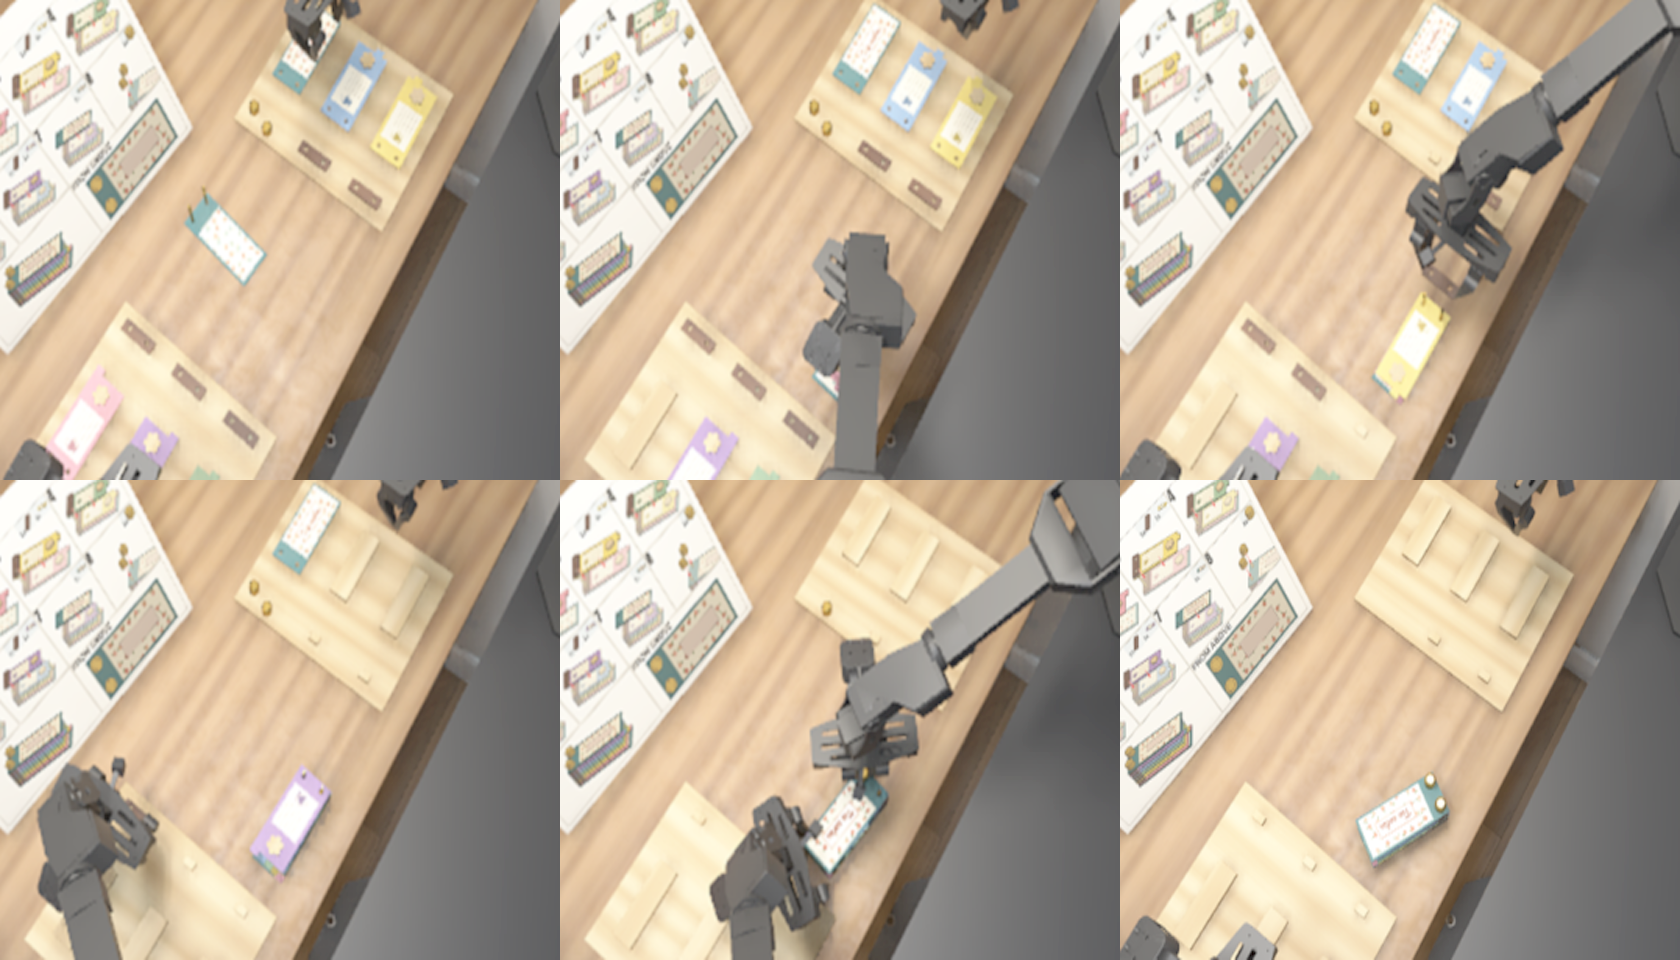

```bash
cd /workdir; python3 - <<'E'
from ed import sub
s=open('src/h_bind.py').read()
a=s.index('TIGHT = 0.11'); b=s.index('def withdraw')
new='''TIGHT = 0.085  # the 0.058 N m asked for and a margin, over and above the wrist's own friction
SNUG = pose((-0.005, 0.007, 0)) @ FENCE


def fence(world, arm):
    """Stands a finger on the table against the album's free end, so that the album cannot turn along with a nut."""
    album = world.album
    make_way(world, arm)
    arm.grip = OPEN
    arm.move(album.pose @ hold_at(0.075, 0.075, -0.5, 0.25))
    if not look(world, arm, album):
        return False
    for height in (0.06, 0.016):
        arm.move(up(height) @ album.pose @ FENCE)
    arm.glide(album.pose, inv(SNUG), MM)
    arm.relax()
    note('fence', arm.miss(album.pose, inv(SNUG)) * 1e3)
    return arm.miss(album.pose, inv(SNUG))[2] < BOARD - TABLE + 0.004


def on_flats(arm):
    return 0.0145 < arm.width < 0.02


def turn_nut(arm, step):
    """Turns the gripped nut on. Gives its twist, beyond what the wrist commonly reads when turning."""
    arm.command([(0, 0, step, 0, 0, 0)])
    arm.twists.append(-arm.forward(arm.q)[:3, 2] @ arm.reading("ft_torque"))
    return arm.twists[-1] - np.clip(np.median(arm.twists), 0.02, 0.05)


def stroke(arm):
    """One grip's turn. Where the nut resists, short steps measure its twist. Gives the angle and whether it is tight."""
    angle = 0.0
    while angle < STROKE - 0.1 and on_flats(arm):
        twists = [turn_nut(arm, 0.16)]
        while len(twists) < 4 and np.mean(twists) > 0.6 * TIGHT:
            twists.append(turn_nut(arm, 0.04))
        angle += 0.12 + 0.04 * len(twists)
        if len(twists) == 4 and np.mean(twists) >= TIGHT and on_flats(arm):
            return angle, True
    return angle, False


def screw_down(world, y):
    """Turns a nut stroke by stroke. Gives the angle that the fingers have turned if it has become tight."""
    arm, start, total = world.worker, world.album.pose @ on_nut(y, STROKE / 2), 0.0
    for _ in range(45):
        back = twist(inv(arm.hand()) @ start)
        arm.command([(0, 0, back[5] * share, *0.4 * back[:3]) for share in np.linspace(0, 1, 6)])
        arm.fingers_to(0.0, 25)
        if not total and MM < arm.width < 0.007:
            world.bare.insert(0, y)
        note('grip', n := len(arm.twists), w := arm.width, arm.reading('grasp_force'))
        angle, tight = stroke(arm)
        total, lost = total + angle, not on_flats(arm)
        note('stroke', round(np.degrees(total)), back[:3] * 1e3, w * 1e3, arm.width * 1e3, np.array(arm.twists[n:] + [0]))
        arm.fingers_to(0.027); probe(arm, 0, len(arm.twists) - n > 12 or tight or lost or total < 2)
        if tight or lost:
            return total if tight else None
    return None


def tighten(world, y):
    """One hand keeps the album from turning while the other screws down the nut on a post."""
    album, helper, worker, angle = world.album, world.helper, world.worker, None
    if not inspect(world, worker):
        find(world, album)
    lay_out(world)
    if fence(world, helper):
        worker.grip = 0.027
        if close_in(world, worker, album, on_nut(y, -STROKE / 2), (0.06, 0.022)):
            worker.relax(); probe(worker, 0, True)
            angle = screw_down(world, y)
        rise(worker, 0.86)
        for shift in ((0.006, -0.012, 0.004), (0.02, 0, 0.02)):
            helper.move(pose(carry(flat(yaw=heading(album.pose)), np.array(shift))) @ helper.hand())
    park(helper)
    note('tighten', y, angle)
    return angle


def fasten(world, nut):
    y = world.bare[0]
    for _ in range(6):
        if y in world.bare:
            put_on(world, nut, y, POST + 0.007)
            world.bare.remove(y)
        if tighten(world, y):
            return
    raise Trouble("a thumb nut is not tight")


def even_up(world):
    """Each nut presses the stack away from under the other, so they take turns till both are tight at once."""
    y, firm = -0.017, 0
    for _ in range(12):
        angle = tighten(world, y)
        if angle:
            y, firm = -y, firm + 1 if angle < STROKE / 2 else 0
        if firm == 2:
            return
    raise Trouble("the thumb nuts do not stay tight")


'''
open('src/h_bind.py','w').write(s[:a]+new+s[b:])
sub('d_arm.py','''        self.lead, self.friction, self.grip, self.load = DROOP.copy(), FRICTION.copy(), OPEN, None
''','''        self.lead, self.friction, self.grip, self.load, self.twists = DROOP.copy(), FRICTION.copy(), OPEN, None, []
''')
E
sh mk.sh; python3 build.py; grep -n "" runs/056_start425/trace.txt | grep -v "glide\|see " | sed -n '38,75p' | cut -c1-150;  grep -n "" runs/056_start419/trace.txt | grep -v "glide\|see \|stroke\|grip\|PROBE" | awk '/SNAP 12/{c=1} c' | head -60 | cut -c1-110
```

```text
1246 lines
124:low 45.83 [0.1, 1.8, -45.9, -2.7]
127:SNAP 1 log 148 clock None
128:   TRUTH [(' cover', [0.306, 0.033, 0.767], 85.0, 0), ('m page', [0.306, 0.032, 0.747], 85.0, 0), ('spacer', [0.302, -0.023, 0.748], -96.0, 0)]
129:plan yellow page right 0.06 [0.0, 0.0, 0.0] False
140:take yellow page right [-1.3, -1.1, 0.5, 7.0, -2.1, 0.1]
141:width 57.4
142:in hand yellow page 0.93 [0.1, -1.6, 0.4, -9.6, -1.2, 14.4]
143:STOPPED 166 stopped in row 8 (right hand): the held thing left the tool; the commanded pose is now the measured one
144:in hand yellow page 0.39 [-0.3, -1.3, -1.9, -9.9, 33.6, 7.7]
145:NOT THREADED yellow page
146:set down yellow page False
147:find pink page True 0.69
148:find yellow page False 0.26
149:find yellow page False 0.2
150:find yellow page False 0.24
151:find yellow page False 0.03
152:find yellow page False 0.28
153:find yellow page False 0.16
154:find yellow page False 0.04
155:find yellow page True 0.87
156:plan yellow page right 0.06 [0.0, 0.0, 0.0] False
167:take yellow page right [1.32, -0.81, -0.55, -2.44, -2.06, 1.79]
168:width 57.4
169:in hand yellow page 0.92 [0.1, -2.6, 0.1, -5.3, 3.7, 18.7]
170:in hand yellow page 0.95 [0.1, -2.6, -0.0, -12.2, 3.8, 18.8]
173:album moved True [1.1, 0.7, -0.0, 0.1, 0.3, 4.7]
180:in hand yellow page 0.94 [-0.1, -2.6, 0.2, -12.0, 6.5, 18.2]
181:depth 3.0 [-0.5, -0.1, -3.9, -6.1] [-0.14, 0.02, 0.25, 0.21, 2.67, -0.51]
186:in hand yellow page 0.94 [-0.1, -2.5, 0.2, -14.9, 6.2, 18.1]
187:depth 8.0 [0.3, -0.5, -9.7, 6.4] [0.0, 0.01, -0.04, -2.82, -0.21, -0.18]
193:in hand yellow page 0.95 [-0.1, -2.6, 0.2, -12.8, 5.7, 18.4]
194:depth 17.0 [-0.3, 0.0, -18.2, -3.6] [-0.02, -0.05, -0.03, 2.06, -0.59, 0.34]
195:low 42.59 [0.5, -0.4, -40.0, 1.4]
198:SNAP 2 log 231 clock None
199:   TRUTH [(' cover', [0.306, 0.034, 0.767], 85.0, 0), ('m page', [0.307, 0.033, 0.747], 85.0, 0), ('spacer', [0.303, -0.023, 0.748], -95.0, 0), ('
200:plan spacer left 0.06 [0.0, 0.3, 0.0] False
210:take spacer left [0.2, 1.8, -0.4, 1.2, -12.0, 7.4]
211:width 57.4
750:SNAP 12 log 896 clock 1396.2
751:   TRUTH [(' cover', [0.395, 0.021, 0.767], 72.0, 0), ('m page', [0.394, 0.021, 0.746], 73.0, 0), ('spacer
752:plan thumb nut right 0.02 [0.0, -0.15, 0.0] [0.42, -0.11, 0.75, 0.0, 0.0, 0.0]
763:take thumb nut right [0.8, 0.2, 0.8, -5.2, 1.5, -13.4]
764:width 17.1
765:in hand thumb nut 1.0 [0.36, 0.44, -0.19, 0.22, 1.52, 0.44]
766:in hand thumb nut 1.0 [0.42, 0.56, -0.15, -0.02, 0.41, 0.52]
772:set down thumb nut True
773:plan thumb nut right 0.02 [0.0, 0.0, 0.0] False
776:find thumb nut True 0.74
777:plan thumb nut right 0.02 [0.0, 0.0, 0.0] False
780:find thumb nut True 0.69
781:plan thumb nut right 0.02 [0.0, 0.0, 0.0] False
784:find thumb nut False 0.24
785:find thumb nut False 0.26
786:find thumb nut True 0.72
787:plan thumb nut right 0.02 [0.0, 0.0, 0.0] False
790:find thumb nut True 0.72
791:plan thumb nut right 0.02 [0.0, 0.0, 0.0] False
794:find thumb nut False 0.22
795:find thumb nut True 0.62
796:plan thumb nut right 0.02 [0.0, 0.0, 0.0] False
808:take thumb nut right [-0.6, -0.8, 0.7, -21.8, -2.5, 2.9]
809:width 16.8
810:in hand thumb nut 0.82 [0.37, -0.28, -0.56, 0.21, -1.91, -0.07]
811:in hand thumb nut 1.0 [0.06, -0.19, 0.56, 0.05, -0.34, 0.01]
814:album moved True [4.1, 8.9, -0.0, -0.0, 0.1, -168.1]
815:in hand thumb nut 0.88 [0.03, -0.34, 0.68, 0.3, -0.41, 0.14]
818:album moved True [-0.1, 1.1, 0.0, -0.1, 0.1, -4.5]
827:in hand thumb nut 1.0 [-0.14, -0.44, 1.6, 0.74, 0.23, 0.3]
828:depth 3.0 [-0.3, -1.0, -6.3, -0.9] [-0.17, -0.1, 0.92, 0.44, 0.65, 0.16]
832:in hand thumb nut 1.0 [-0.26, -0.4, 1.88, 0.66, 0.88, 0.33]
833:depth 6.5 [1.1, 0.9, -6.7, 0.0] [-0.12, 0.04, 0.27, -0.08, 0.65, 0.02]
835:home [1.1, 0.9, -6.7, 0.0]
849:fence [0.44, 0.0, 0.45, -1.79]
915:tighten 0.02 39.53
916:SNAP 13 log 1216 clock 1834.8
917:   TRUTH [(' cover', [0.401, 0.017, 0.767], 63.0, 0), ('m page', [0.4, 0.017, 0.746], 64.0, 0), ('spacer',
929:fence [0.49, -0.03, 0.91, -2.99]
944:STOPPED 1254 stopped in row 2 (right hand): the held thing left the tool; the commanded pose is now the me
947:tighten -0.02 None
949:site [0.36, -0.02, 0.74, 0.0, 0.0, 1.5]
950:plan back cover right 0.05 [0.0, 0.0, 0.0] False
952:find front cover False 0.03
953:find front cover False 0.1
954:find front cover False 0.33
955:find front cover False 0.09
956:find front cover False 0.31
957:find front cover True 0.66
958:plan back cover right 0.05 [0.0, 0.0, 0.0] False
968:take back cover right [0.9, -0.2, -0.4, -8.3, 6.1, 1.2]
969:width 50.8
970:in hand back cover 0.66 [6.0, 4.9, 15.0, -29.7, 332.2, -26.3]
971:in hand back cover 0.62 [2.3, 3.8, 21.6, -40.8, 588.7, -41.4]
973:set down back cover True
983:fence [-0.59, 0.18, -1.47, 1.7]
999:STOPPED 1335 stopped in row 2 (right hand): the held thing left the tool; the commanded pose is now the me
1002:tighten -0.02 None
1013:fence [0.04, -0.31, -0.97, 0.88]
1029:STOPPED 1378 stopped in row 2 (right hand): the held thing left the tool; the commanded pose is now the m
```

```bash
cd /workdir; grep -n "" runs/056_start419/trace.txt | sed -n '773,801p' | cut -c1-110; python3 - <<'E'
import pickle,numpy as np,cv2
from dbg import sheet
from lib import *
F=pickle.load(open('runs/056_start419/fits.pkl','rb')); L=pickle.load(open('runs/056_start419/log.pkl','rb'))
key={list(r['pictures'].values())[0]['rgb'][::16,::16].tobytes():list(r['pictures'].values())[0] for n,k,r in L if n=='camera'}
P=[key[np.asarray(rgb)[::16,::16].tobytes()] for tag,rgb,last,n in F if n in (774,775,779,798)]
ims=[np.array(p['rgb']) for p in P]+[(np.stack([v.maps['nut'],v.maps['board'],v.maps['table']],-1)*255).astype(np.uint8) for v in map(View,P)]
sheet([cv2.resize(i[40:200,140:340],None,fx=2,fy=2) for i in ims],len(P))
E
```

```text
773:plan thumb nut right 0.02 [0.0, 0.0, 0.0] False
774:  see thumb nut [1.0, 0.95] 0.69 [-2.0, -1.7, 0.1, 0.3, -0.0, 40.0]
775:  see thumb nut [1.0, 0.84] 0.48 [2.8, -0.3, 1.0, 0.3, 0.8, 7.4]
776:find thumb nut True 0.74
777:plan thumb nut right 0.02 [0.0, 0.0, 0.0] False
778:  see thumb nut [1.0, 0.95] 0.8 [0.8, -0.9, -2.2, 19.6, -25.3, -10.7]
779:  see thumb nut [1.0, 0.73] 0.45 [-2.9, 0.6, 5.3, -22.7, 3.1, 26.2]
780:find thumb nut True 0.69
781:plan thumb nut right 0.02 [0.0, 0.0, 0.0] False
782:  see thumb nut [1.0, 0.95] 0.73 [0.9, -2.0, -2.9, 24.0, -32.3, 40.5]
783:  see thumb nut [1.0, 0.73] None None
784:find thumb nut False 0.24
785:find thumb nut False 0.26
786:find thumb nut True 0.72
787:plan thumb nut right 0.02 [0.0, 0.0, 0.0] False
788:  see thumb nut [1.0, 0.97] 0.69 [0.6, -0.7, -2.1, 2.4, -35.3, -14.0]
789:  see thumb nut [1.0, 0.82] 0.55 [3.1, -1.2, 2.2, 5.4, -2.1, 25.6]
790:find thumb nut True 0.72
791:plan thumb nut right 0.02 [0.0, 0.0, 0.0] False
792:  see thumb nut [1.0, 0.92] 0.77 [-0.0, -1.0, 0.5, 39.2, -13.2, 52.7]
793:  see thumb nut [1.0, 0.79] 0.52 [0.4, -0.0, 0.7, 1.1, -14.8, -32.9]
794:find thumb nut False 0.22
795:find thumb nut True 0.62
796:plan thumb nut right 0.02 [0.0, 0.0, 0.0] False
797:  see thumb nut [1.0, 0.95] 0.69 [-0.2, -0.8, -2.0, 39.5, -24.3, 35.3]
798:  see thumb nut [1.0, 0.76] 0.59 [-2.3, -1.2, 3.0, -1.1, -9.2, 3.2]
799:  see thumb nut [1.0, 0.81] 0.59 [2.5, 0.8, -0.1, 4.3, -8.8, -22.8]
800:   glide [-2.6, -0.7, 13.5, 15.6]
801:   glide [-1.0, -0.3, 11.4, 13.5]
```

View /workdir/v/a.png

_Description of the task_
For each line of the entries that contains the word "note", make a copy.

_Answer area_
    note('fence', arm.miss(album.pose, inv(SNUG)) * 1e3)
        note('grip', n := len(arm.twists), w := arm.width, arm.reading('grasp_force'))
        note('stroke', round(np.degrees(total)), back[:3] * 1e3, w * 1e3, arm.width * 1e3, np.array(arm.twists[n:] + [0]))
    note('tighten', y, angle)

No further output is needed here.